Joko Noerhudha mengatakan, hingga triwulan III-2024, pendapatan usaha perusahaan mencapai Rp1,38 triliun lebih tinggi 2,63 persen dari Rencana Kerja dan Anggaran Perusahaan (RKAP) 2024. Angka ini juga lebih tinggi 2,68 persen dibanding tahun sebelumnya yang Rp1,34 triliun.
Meningkatnya pendapatan usaha tersebut tidak terlepas dari bagusnya kinerja operasional perusahaan, seperti sewa gedung, layanan pergudangan, layanan lapangan, dan layanan multimoda.
Joko optimis bisnis logistik akan berkembang di tahun mendatang.

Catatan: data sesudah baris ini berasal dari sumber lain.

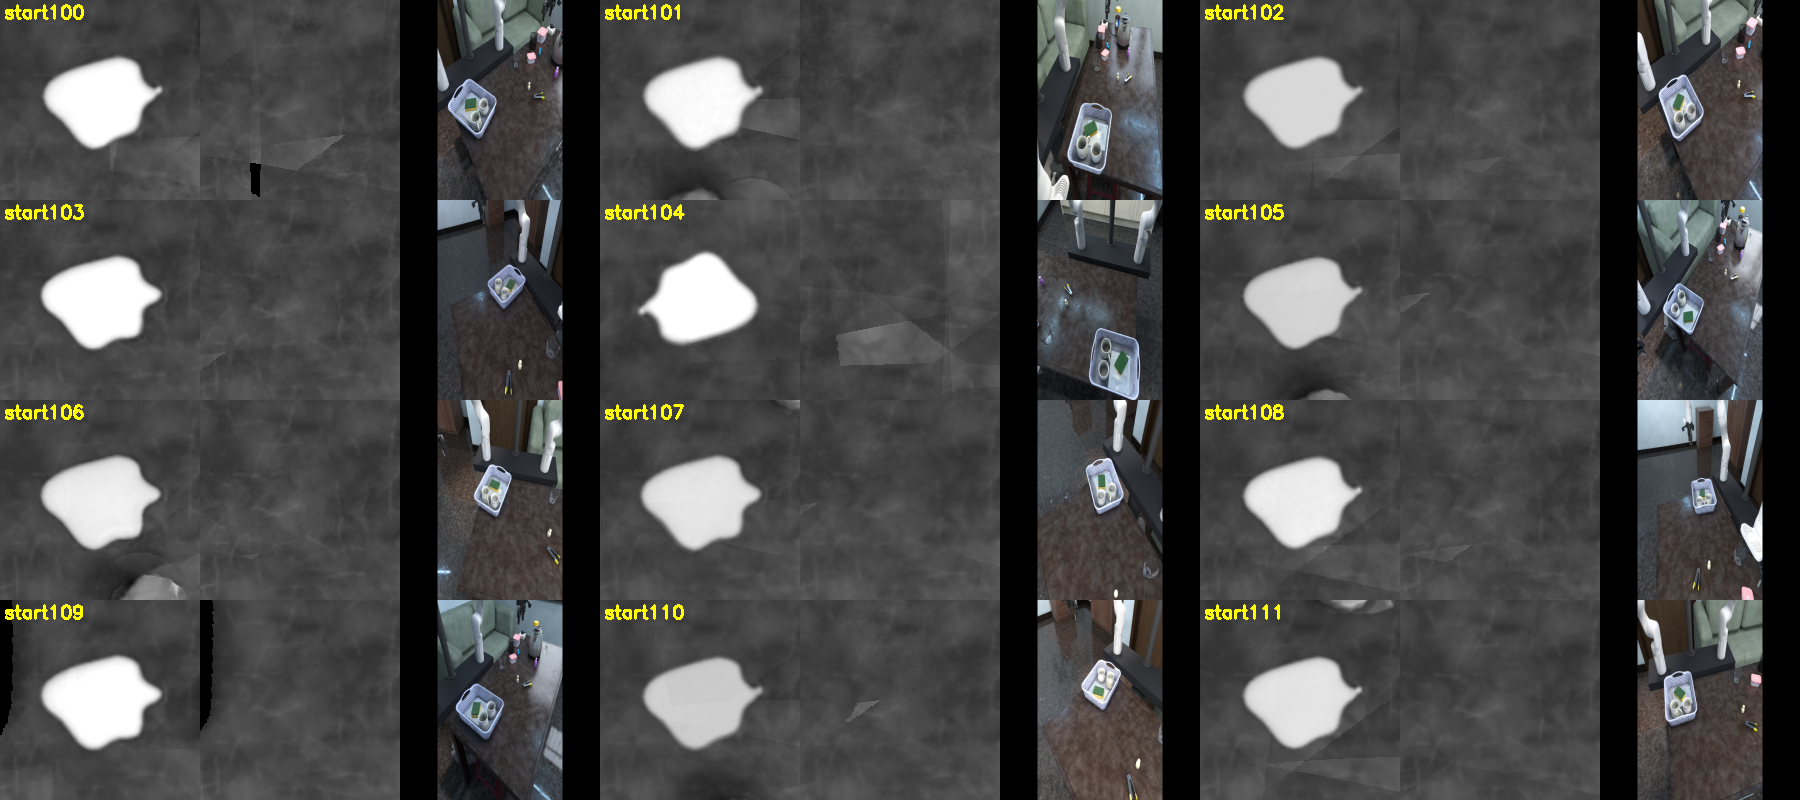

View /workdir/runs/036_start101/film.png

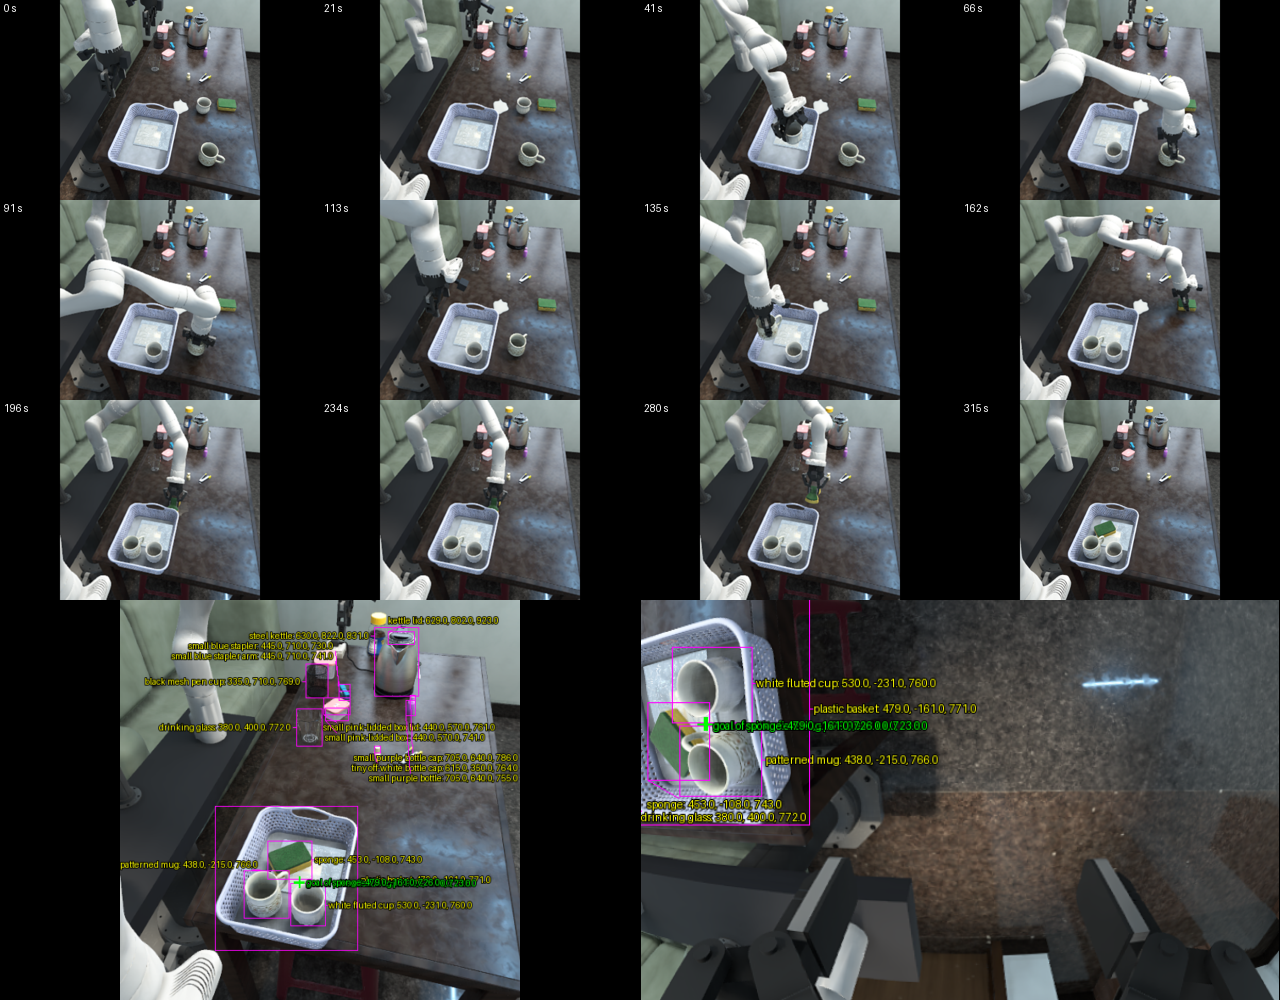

Berdasarkan data Frost & Sullivan Analyis, pengeluaran logistik Indonesia mulai 2021 terus meningkat, demikian juga di tahun-tahun mendatang.
Pengeluaran logistik tahunan diperkirakan tumbuh lima persen. "Pengeluaran logistik yang terus meningkat menunjukkan peluang pasar bagi SPSL," katanya.
Seiring dengan pesatnya perkembangan industri logistik, SPSL fokus pada pengembangan infrastruktur strategis. Proyek-proyek penting seperti Kawasan Pendukung Kijing, Kawasan Industri Kuala Tanjung, dan Integrated Logistics Center Tanjung Priok terus digarap.
Perusahaan juga tengah memperluas layanan logistik multimoda di berbagai wilayah, seperti Jabodetabek, Sumatera Utara, dan Jawa Timur, untuk menjangkau pasar yang lebih luas.
Keluhan Tol Cibitung-Cilincing Kemahalan
Salah satu pihak yang mengeluhkan tarif Tol Cibitung-Cilincing yang dinilai terlalu mahal adalah Asosiasi Logistik dan Forwarder Indonesia (ALFI) Jakarta.
Ketua ALFI Jakarta Adil Karim menyatakan bahwa tarif yang tinggi menghambat tujuan utama pembangunan tol sepanjang 34 kilometer tersebut, yaitu memperlancar distribusi logistik antara kawasan industri di Cibitung dan Pelabuhan Tanjung Priok.
"Tarif yang tinggi mendorong para pelaku logistik memilih jalur Tol Cikampek-Priok yang lebih murah. Ini menjadi bertolak belakang dengan tujuan awal pembangunan Tol Cibitung-Cilincing," kata Adil dalam keterangannya di Jakarta, Rabu, 11 Desember 2024, seperti dikutip Antara.
Menurut Adil, dengan tidak beralihnya kendaraan logistik ke ruas Tol Cibitung-Cilincing, kemacetan di Tol Cikampek juga tidak terurai sehingga fungsi tol baru tersebut tidak maksimal.
Oleh sebab itu, ia meminta pemerintah mengingat kembali prinsip utama keberadaan tol, yakni mempermudah akses logistik dari pelabuhan ke kawasan industri atau sebaliknya.
"Tol ini justru menjadi beban baru bagi pelaku usaha logistik, dengan tarif yang demikian tinggi. Coba bayangkan, untuk kendaraan golongan II dan III , misalnya, tarif jalan tol sepanjang 34 kilometer itu mencapai Rp102.500. Sementara itu, untuk kendaraan golongan III di JORR 1 yang sepanjang 66 kilometer hanya Rp25.000. Ini sangat timpang," katanya.
Ia mengatakan dengan tarif yang tinggi, biaya operasional perusahaan logistik tetap tinggi.
"Padahal, saat ini kita semua berkomitmen untuk menekan biaya logistik di semua lini," ujar Adil.